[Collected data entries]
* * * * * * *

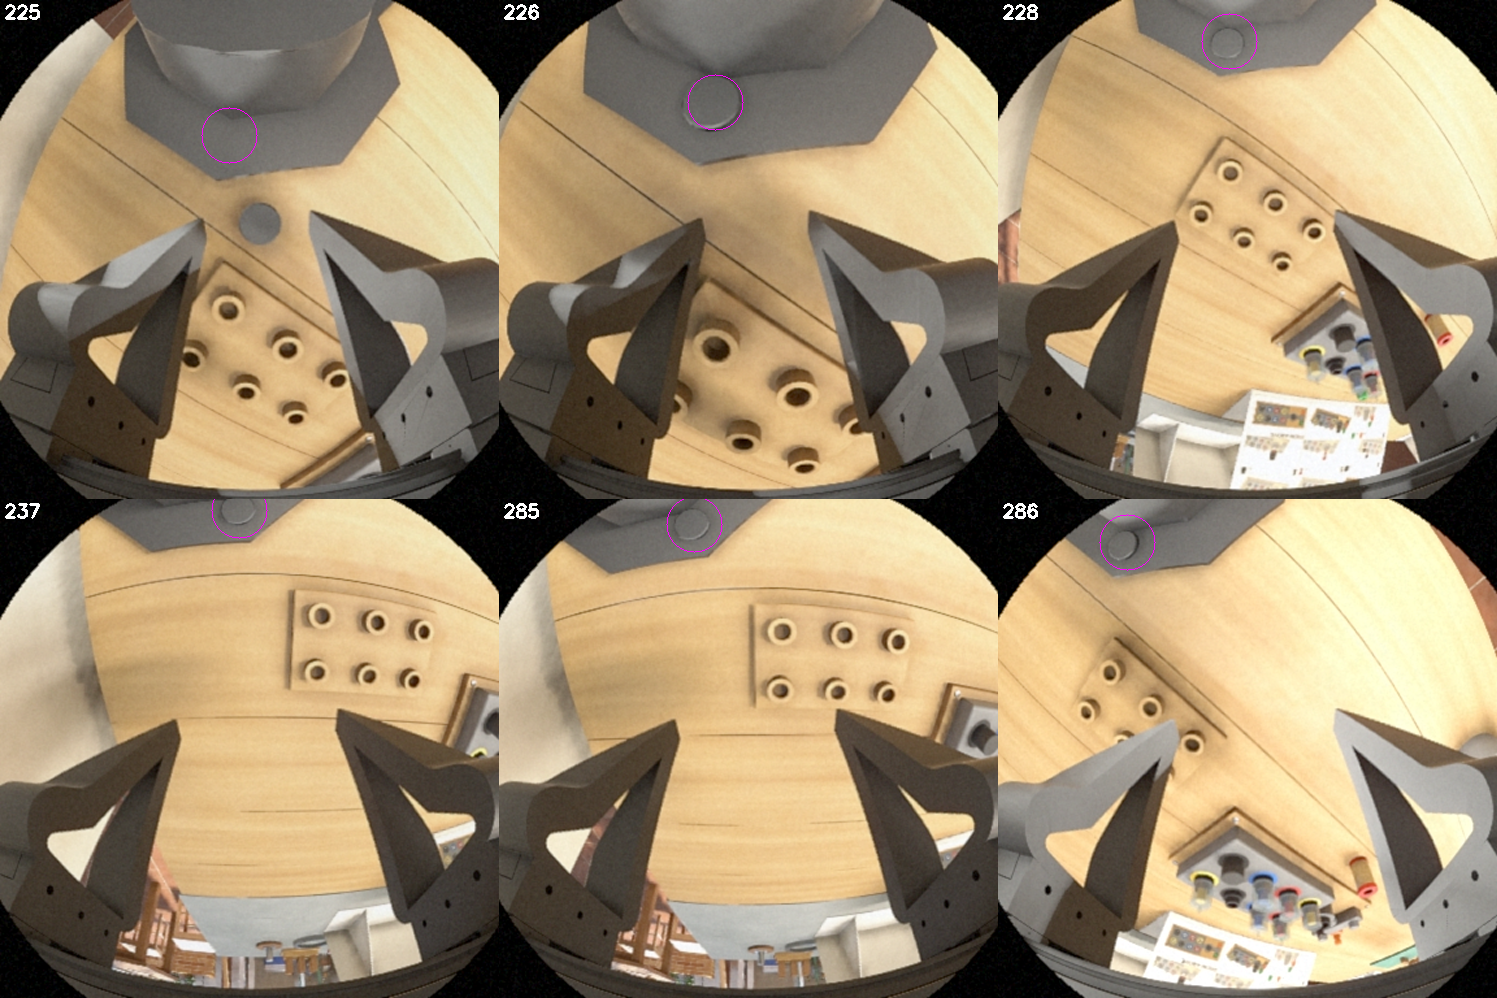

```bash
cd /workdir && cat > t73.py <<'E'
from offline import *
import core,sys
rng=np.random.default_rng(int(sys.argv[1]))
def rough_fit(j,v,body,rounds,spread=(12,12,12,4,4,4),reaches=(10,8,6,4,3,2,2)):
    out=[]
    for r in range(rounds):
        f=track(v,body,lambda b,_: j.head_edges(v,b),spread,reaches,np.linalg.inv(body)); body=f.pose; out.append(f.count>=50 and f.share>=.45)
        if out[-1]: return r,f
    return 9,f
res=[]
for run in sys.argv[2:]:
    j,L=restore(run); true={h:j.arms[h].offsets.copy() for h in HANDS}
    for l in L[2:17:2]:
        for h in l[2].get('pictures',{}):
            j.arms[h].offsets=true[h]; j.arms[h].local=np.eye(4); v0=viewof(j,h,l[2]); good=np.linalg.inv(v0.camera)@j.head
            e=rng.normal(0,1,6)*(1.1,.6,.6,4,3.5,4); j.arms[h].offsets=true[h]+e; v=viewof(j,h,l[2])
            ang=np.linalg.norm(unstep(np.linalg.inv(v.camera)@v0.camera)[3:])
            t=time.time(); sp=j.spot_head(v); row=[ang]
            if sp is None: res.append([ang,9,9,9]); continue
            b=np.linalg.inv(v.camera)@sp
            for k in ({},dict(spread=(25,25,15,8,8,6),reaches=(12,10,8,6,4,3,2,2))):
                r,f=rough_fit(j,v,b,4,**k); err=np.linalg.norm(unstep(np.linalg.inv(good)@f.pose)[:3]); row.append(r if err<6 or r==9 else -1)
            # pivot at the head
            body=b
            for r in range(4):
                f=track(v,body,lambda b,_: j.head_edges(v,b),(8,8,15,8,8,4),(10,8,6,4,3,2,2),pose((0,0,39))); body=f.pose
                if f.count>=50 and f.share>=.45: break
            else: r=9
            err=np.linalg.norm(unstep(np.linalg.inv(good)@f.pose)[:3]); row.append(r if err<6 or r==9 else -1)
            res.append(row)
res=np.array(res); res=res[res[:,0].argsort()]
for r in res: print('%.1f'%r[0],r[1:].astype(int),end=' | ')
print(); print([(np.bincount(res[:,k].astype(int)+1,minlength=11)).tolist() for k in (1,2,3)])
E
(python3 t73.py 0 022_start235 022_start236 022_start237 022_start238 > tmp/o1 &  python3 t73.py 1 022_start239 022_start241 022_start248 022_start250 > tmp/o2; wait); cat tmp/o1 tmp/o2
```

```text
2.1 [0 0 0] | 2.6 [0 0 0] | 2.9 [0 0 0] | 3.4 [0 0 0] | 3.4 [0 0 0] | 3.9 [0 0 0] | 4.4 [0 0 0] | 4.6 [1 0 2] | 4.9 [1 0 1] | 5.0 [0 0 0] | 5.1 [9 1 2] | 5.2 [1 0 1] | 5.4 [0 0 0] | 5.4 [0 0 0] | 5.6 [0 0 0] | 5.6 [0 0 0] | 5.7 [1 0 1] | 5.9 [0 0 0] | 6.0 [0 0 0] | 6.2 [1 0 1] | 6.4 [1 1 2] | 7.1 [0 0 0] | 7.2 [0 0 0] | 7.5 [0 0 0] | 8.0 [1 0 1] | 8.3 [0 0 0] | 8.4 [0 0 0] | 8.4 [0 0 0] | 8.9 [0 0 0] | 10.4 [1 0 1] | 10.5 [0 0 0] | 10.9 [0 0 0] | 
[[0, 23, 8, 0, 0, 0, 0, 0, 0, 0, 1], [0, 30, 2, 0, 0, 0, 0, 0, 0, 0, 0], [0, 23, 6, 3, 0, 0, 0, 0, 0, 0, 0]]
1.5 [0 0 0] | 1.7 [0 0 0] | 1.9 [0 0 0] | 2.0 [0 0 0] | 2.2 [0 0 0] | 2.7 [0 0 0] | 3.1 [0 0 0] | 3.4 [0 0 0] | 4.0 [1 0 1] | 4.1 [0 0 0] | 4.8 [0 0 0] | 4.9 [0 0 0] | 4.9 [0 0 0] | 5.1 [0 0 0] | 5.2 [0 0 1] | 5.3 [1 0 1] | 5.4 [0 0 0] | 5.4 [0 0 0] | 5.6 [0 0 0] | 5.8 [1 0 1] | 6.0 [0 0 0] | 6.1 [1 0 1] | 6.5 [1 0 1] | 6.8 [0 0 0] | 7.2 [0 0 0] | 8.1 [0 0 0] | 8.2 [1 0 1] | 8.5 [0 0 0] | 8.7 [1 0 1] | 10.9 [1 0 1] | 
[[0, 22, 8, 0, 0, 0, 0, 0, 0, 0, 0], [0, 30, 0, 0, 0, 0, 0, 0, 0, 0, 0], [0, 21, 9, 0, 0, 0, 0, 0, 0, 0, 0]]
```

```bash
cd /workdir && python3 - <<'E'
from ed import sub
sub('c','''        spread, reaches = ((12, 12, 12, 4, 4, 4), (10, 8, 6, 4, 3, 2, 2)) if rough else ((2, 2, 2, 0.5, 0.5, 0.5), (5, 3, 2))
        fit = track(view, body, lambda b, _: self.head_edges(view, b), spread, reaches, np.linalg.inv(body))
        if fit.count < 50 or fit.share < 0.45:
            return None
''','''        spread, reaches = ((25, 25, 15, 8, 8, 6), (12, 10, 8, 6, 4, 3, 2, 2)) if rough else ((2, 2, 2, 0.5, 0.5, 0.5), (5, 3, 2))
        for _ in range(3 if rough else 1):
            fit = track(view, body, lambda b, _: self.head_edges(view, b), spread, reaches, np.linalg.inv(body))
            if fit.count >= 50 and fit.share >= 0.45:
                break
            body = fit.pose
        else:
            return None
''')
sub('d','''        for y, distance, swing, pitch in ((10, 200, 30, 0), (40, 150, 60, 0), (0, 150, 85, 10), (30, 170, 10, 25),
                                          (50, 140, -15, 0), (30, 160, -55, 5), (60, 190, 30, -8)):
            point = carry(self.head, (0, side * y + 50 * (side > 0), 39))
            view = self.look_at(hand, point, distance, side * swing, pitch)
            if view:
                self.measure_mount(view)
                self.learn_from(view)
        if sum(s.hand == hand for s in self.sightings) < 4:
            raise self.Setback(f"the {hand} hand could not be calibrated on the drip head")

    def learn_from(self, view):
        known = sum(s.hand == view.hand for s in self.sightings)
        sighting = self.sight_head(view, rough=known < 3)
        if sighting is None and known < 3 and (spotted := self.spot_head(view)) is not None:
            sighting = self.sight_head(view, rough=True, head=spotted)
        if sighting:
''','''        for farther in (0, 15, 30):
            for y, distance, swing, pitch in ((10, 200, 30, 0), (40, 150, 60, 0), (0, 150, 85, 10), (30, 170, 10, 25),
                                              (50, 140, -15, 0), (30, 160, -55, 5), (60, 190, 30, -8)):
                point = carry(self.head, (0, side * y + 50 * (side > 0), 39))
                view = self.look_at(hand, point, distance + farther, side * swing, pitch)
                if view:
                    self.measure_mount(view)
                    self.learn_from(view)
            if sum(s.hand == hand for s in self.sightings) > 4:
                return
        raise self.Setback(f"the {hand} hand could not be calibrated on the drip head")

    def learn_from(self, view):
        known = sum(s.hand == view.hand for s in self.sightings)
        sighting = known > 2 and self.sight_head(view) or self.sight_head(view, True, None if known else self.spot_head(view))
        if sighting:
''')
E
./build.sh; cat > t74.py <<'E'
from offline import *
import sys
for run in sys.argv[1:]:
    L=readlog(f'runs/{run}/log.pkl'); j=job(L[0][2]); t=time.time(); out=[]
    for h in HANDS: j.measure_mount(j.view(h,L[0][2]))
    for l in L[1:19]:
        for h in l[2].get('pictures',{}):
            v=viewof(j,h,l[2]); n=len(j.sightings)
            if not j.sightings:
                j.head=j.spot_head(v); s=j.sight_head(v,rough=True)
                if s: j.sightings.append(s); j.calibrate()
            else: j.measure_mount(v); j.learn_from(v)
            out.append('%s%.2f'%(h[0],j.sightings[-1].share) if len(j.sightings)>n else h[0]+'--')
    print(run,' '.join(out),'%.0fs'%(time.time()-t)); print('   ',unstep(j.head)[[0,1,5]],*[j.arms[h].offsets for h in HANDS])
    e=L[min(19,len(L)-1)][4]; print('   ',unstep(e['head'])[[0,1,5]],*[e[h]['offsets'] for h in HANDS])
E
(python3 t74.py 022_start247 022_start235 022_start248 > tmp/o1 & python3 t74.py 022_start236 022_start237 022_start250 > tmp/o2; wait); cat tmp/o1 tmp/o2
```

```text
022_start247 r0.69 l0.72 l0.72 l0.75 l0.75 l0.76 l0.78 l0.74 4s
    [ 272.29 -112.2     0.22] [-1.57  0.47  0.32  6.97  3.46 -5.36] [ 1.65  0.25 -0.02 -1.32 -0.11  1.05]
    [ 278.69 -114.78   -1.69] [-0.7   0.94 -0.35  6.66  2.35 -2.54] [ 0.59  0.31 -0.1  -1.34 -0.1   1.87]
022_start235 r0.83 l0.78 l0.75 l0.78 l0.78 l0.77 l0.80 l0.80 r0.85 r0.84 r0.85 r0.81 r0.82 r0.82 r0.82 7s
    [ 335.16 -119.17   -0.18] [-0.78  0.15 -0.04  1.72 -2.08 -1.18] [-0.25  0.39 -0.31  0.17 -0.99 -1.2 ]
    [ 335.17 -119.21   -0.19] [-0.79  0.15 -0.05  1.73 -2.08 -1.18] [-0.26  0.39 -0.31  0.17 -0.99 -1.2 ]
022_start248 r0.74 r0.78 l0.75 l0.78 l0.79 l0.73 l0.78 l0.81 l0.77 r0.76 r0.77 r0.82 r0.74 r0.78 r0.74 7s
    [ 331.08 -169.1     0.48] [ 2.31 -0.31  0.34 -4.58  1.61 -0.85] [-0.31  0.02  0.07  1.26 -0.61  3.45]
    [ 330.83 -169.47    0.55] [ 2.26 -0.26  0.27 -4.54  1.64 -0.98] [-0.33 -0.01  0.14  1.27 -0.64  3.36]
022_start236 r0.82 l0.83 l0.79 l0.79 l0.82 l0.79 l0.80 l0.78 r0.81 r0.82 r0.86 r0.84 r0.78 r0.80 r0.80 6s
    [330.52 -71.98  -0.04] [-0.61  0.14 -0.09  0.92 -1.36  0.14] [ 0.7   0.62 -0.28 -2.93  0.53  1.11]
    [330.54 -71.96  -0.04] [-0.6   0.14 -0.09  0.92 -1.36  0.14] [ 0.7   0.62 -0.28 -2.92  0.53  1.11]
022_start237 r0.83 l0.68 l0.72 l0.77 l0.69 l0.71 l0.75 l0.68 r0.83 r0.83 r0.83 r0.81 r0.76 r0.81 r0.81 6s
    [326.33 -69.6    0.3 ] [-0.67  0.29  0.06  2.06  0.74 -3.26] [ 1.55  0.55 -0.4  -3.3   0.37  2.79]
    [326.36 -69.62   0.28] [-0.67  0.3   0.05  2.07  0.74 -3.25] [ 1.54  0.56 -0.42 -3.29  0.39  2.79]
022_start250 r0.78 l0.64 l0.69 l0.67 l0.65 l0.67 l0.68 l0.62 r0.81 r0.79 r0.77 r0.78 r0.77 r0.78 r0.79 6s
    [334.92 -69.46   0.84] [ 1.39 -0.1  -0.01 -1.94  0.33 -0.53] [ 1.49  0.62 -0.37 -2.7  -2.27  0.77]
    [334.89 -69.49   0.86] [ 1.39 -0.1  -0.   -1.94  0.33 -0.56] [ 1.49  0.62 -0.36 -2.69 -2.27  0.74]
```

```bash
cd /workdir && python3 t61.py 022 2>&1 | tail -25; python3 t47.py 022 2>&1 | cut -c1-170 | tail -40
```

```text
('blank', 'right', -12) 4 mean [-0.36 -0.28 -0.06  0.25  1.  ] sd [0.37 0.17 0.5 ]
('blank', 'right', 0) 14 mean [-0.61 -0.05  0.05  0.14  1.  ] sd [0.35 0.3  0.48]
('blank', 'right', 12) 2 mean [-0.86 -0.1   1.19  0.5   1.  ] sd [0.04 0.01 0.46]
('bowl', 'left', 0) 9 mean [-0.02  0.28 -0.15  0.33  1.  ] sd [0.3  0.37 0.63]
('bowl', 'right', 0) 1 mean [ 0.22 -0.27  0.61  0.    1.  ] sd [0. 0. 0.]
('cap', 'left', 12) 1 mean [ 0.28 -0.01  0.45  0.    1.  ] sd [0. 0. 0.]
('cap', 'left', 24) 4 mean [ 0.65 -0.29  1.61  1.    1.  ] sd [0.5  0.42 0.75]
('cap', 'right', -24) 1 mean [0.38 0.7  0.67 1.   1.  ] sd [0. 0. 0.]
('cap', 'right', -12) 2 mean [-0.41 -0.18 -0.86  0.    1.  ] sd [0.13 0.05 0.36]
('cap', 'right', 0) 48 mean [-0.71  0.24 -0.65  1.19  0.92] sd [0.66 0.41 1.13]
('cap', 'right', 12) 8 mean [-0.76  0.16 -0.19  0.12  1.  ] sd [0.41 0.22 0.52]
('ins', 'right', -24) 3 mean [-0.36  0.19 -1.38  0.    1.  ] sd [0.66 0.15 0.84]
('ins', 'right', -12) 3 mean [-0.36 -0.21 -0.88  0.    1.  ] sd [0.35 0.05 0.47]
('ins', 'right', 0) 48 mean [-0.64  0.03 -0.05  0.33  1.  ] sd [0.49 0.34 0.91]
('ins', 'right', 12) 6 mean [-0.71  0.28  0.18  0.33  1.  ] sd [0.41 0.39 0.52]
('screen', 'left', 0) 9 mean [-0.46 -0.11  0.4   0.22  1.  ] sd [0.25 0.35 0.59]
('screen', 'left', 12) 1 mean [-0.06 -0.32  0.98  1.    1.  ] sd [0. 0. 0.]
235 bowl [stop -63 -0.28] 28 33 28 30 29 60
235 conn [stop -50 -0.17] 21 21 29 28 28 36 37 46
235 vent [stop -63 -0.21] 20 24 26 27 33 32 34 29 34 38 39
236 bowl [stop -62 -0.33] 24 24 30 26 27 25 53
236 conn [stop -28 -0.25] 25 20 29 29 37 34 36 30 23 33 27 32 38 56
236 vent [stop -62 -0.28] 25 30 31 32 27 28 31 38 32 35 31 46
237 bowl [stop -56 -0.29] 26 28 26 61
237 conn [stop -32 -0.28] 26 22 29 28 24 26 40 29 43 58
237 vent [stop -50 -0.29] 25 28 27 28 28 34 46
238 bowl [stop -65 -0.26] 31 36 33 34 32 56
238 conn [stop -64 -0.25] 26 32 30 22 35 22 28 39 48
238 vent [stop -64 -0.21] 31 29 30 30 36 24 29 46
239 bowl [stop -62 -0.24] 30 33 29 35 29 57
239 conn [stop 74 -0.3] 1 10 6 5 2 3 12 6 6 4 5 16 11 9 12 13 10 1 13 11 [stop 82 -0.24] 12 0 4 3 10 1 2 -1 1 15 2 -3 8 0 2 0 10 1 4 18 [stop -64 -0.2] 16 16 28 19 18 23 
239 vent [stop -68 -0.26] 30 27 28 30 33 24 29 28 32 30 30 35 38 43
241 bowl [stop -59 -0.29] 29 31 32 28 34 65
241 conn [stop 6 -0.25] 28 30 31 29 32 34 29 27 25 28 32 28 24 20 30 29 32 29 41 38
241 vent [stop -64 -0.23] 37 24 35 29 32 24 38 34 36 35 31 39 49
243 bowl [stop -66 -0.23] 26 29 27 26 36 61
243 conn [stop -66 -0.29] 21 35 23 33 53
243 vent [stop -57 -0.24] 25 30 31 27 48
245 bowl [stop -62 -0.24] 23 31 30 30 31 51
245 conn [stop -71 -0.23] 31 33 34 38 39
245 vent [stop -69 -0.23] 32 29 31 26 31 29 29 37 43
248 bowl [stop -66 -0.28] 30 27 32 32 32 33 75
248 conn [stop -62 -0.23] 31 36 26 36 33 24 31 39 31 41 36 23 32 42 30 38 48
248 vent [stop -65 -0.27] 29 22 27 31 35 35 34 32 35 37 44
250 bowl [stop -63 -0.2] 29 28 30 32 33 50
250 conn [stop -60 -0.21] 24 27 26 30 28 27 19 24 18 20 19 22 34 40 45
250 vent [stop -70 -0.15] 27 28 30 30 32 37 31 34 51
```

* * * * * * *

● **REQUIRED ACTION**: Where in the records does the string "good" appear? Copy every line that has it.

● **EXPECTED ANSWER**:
            j.arms[h].offsets=true[h]; j.arms[h].local=np.eye(4); v0=viewof(j,h,l[2]); good=np.linalg.inv(v0.camera)@j.head
                r,f=rough_fit(j,v,b,4,**k); err=np.linalg.norm(unstep(np.linalg.inv(good)@f.pose)[:3]); row.append(r if err<6 or r==9 else -1)
            err=np.linalg.norm(unstep(np.linalg.inv(good)@f.pose)[:3]); row.append(r if err<6 or r==9 else -1)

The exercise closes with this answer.